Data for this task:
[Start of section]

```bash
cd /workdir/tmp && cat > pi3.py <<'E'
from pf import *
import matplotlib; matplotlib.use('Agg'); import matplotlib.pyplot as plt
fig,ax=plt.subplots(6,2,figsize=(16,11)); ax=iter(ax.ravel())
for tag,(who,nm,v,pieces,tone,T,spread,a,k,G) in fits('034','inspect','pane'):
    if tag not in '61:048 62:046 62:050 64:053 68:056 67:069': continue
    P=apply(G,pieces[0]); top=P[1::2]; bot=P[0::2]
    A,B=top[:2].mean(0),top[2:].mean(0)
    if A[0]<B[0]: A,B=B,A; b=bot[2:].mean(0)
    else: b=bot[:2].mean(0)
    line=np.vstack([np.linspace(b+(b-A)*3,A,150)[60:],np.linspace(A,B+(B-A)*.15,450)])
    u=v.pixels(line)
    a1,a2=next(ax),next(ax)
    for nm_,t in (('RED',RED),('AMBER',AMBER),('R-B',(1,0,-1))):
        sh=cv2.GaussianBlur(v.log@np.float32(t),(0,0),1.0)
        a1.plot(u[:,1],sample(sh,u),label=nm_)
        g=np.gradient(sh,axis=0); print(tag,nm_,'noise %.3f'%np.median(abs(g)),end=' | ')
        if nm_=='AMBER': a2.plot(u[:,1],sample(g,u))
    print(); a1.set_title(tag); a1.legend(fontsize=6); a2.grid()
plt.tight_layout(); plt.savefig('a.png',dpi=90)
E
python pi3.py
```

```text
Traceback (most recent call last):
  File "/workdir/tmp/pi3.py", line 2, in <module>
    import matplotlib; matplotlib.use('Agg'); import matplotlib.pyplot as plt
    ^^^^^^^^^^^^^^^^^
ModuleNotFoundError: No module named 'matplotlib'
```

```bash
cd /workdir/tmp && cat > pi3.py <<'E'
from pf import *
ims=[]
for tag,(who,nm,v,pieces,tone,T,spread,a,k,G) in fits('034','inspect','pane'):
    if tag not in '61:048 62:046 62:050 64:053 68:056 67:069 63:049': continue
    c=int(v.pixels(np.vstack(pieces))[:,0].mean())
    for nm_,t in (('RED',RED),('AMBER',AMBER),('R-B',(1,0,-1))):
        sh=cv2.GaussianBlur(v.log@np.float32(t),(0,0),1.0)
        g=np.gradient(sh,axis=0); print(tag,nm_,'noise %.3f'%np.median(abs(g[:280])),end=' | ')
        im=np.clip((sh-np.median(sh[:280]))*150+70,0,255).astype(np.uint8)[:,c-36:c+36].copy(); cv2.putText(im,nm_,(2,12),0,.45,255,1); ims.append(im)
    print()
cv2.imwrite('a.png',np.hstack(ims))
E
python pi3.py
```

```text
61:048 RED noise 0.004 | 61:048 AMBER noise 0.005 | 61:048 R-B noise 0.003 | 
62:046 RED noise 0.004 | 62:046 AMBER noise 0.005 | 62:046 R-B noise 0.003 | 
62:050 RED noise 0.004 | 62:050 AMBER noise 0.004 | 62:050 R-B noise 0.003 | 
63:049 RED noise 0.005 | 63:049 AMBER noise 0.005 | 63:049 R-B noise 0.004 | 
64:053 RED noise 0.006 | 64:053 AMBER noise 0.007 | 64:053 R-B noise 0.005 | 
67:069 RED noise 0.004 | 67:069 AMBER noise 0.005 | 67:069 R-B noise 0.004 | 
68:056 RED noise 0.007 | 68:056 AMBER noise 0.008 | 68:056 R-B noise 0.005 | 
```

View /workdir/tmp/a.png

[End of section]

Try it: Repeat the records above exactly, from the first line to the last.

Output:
```bash
cd /workdir/tmp && cat > pi3.py <<'E'
from pf import *
import matplotlib; matplotlib.use('Agg'); import matplotlib.pyplot as plt
fig,ax=plt.subplots(6,2,figsize=(16,11)); ax=iter(ax.ravel())
for tag,(who,nm,v,pieces,tone,T,spread,a,k,G) in fits('034','inspect','pane'):
    if tag not in '61:048 62:046 62:050 64:053 68:056 67:069': continue
    P=apply(G,pieces[0]); top=P[1::2]; bot=P[0::2]
    A,B=top[:2].mean(0),top[2:].mean(0)
    if A[0]<B[0]: A,B=B,A; b=bot[2:].mean(0)
    else: b=bot[:2].mean(0)
    line=np.vstack([np.linspace(b+(b-A)*3,A,150)[60:],np.linspace(A,B+(B-A)*.15,450)])
    u=v.pixels(line)
    a1,a2=next(ax),next(ax)
    for nm_,t in (('RED',RED),('AMBER',AMBER),('R-B',(1,0,-1))):
        sh=cv2.GaussianBlur(v.log@np.float32(t),(0,0),1.0)
        a1.plot(u[:,1],sample(sh,u),label=nm_)
        g=np.gradient(sh,axis=0); print(tag,nm_,'noise %.3f'%np.median(abs(g)),end=' | ')
        if nm_=='AMBER': a2.plot(u[:,1],sample(g,u))
    print(); a1.set_title(tag); a1.legend(fontsize=6); a2.grid()
plt.tight_layout(); plt.savefig('a.png',dpi=90)
E
python pi3.py
```

```text
Traceback (most recent call last):
  File "/workdir/tmp/pi3.py", line 2, in <module>
    import matplotlib; matplotlib.use('Agg'); import matplotlib.pyplot as plt
    ^^^^^^^^^^^^^^^^^
ModuleNotFoundError: No module named 'matplotlib'
```

```bash
cd /workdir/tmp && cat > pi3.py <<'E'
from pf import *
ims=[]
for tag,(who,nm,v,pieces,tone,T,spread,a,k,G) in fits('034','inspect','pane'):
    if tag not in '61:048 62:046 62:050 64:053 68:056 67:069 63:049': continue
    c=int(v.pixels(np.vstack(pieces))[:,0].mean())
    for nm_,t in (('RED',RED),('AMBER',AMBER),('R-B',(1,0,-1))):
        sh=cv2.GaussianBlur(v.log@np.float32(t),(0,0),1.0)
        g=np.gradient(sh,axis=0); print(tag,nm_,'noise %.3f'%np.median(abs(g[:280])),end=' | ')
        im=np.clip((sh-np.median(sh[:280]))*150+70,0,255).astype(np.uint8)[:,c-36:c+36].copy(); cv2.putText(im,nm_,(2,12),0,.45,255,1); ims.append(im)
    print()
cv2.imwrite('a.png',np.hstack(ims))
E
python pi3.py
```

```text
61:048 RED noise 0.004 | 61:048 AMBER noise 0.005 | 61:048 R-B noise 0.003 | 
62:046 RED noise 0.004 | 62:046 AMBER noise 0.005 | 62:046 R-B noise 0.003 | 
62:050 RED noise 0.004 | 62:050 AMBER noise 0.004 | 62:050 R-B noise 0.003 | 
63:049 RED noise 0.005 | 63:049 AMBER noise 0.005 | 63:049 R-B noise 0.004 | 
64:053 RED noise 0.006 | 64:053 AMBER noise 0.007 | 64:053 R-B noise 0.005 | 
67:069 RED noise 0.004 | 67:069 AMBER noise 0.005 | 67:069 R-B noise 0.004 | 
68:056 RED noise 0.007 | 68:056 AMBER noise 0.008 | 68:056 R-B noise 0.005 | 
```

View /workdir/tmp/a.png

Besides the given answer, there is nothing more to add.